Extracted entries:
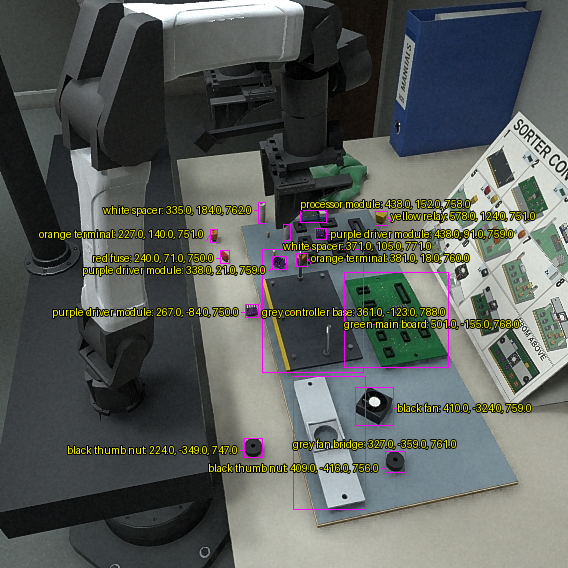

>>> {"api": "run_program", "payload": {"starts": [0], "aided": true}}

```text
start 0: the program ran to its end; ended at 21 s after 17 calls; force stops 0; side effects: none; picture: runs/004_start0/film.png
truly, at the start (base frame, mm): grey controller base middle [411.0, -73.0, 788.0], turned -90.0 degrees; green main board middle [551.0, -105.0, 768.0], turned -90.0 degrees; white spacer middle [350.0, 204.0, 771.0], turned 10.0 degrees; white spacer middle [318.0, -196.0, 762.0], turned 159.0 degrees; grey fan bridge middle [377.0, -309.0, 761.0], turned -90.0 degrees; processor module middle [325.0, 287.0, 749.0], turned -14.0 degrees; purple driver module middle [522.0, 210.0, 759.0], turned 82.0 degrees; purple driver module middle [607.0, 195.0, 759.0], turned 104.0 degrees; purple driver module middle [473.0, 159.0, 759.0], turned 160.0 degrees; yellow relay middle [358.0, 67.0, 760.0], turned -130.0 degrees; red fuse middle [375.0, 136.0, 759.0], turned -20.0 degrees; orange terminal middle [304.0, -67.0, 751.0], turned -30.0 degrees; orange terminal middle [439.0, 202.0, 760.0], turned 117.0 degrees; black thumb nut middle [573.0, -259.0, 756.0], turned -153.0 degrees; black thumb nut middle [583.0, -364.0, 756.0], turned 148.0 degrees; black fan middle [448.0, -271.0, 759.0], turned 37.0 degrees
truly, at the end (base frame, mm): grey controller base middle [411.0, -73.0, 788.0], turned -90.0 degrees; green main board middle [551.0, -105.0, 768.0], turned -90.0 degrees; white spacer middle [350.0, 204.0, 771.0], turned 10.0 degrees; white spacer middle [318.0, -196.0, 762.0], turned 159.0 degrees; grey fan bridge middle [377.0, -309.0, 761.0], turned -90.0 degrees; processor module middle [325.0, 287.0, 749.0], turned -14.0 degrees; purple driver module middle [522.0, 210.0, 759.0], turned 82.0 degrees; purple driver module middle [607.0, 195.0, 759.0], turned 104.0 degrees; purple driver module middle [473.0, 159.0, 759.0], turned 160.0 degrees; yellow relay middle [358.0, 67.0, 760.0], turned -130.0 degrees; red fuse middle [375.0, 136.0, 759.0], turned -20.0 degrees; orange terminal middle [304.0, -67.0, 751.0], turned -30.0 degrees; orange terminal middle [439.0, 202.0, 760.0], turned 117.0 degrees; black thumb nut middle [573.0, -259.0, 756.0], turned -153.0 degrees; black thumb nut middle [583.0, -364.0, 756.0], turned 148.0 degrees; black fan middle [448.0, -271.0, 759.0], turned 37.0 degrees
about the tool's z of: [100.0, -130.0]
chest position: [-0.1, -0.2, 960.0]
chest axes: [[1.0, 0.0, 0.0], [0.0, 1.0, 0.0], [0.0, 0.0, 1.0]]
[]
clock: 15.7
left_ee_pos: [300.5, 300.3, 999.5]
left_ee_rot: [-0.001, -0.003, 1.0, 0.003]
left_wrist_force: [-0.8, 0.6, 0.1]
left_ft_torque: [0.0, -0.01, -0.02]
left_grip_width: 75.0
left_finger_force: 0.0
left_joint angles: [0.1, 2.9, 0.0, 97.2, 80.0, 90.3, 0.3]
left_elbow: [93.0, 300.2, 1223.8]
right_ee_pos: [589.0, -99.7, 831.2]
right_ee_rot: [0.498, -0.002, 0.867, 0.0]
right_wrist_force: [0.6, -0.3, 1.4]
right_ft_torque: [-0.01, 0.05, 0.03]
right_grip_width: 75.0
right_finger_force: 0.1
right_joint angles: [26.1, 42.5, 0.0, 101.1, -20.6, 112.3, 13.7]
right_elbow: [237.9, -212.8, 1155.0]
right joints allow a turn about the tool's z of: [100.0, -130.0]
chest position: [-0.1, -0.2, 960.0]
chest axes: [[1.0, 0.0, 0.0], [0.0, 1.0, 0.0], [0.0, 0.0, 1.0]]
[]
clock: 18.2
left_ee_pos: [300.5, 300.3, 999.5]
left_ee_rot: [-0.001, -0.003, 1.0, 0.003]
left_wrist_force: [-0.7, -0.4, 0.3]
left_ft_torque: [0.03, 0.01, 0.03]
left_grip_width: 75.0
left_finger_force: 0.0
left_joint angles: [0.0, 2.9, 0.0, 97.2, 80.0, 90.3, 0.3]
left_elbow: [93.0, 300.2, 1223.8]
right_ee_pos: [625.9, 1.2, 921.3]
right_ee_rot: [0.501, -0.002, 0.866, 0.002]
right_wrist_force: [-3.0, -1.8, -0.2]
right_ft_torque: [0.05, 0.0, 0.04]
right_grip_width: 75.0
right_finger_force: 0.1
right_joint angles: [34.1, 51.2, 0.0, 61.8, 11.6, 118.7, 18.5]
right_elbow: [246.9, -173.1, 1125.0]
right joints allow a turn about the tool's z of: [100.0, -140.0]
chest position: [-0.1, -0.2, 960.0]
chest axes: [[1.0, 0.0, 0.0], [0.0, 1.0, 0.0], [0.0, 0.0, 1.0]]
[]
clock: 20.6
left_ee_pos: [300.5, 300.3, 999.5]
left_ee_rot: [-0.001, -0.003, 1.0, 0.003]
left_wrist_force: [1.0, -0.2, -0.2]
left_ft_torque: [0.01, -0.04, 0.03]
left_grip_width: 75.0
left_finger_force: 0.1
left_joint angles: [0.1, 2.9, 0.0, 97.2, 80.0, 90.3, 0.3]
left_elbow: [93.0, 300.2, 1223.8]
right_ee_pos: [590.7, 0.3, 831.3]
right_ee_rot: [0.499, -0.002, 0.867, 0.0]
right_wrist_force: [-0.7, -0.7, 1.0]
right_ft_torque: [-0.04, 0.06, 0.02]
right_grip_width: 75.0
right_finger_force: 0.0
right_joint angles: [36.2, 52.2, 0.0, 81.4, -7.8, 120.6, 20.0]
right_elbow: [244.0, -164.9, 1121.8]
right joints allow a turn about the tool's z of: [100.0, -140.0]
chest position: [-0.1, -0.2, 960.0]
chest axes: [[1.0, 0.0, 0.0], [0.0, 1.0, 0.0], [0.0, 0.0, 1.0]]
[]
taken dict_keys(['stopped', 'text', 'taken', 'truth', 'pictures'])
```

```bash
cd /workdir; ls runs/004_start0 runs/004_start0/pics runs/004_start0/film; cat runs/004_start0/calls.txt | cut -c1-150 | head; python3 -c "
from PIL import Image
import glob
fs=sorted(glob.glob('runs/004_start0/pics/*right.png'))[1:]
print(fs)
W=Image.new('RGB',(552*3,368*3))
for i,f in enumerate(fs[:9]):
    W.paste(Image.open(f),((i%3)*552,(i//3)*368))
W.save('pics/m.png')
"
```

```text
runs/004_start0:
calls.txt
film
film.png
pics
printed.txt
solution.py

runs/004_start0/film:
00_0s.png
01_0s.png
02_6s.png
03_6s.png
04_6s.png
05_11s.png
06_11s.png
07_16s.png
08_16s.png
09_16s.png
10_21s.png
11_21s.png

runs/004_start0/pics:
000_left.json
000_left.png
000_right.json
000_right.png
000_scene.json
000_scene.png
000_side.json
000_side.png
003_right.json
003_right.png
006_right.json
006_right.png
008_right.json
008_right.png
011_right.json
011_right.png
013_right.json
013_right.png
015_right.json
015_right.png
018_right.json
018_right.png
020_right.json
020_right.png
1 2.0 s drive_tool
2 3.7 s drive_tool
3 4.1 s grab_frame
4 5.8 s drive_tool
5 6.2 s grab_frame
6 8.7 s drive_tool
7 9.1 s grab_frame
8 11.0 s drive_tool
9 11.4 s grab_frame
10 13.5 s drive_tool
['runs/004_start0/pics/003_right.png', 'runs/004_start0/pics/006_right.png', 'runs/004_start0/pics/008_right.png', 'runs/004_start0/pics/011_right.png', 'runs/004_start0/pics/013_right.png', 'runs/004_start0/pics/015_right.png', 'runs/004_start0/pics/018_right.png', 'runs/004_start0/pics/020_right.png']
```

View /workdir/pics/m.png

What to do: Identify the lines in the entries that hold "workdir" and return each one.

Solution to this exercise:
cd /workdir; ls runs/004_start0 runs/004_start0/pics runs/004_start0/film; cat runs/004_start0/calls.txt | cut -c1-150 | head; python3 -c "
View /workdir/pics/m.png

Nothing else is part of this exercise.